31 Schwangerschaften waren in der Capio Elbe-Jeetzel-Klinik im vergangenen Jahr nach der Beratungsregelung abgebrochen worden, Börner war an keiner beteiligt. Seine Weisung, dass auch andere Ärzte an der Dannenberger Klinik diesen Eingriff ab sofort nicht mehr vornehmen dürfen, sei „mit verhaltener Zustimmung“ aufgenommen worden, da „kein Arzt dies gerne macht“.

Aus dem selben Grund habe er als junger Erwachsener auch den Wehrdienst verweigert und stattdessen Zivildienst geleistet.
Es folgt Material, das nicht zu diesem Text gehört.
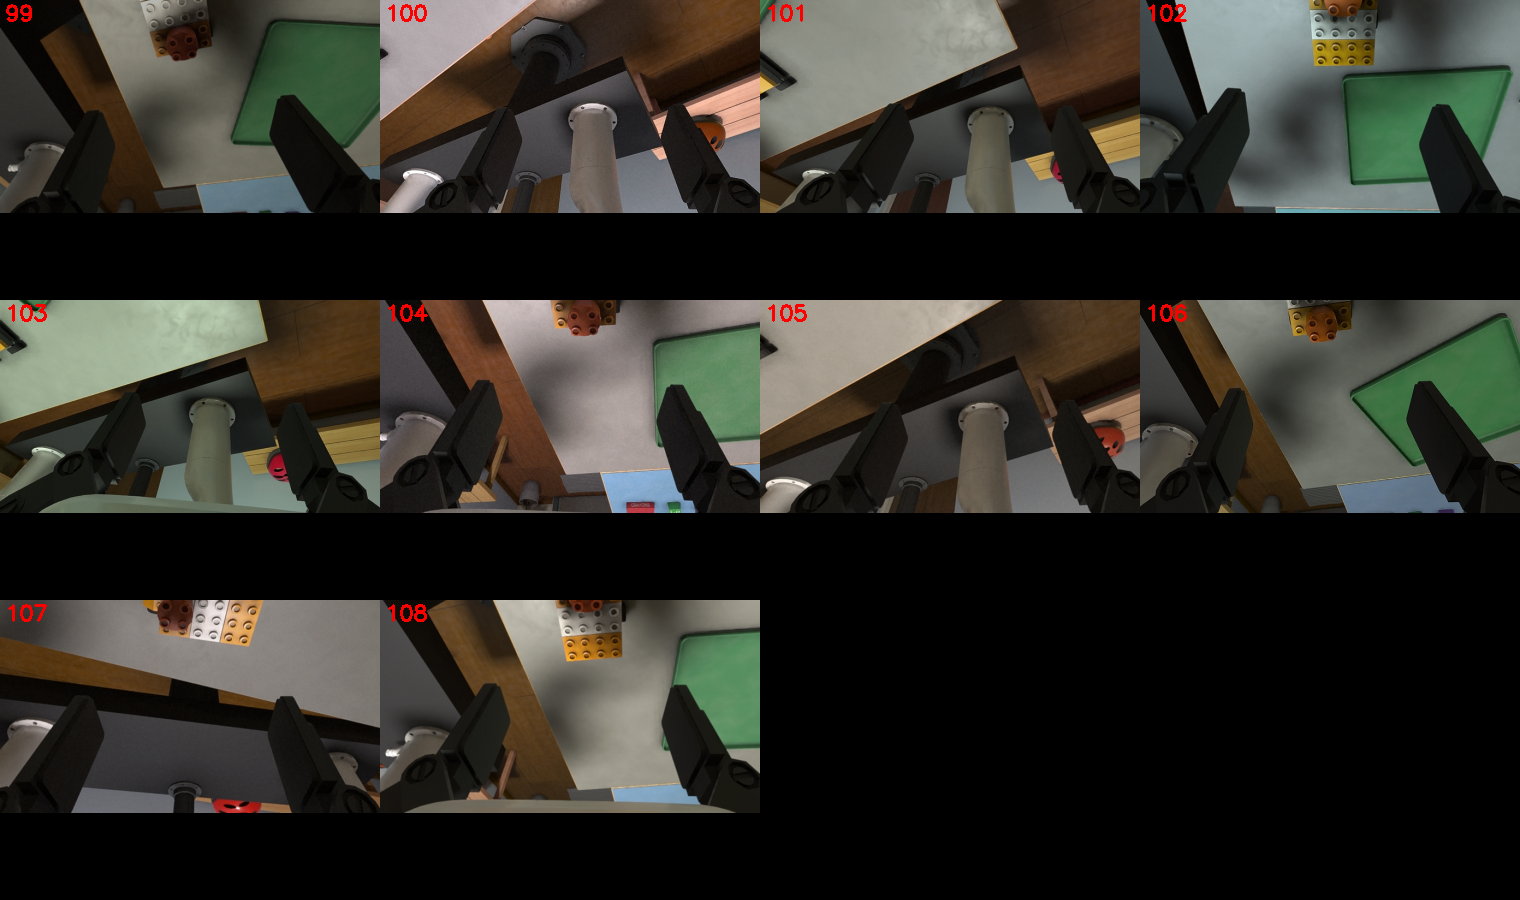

In seinem Wohnort Uelzen sei Börner Mitbegründer des Vereins „Hoffnung“, welcher sich um werdende Mütter kümmere und sie dabei unterstütze, etwa eine Erstausstattung oder eine größere Wohnung zu erhalten.

Ein wichtiges Thema sei auch die Verhütung, die sich per Pille doch für nur wenige Euro pro Monat realisieren ließe. Auch nach dem Geschlechtsverkehr ließe sich inzwischen rezeptfrei die „Pille danach“ besorgen, betont Börner.

Für einen Sturm der Entrüstung sorgte die Verbreitung der Nachricht im norddeutschen Raum. Inzwischen rudert sogar die deutsche Geschäftsführung in Fulda zurück. Die Elbe-Jeetzel-Klinik gehört zum schwedischen Gesundheitskonzerns Capio, ist vor zehn Jahren zum größten Teil mit öffentlichen Mitteln erbaut worden. Der Geschäftsführer Deutschland, Klaus Wöhrle, betonte, man sei von der Nachricht „mehr als überrascht gewesen“.

Wöhrle erklärte, dass der Schritt nicht mit der Konzernspitze abgesprochen gewesen sei. In einem „betont weltanschaulich neutral“ agierenden Konzern wie der Capio sei ein solcher Kurs einer ganzen Abteilung nicht tragbar. Dass ein einzelner Arzt eine solche Gewissensentscheidung für sich träfe, sei hingegen völlig in Ordnung. Der Vorgang werde weiter intern geprüft.

Auch die niedersächsische Gesundheitsministerin Cornelia Rundt bedauerte die Entscheidung Börners und drohte indirekt mit dem Entzug von Fördermitteln. Rundt betonte, dass zwar niemand verpflichtet werden könne, an einem Schwangerschaftsabbruch mitzuwirken, aber Frauen, die sich zu solch einem schwerwiegenden Schritt entschieden, würden dies sicherlich nicht leichtfertig tun.

Deshalb müsse jede Frau die - übrigens gesetzlich vorgegebene - Möglichkeit bekommen, sich nach der Beratungsregelung für einen Schwangerschaftsabbruch zu entscheiden. Ein solcher Eingriff müsse in einer „vertrauten Umgebung und in angemessener Entfernung zum Wohnort“ möglich sein, heißt es in einer Stellungnahme der Ministerin.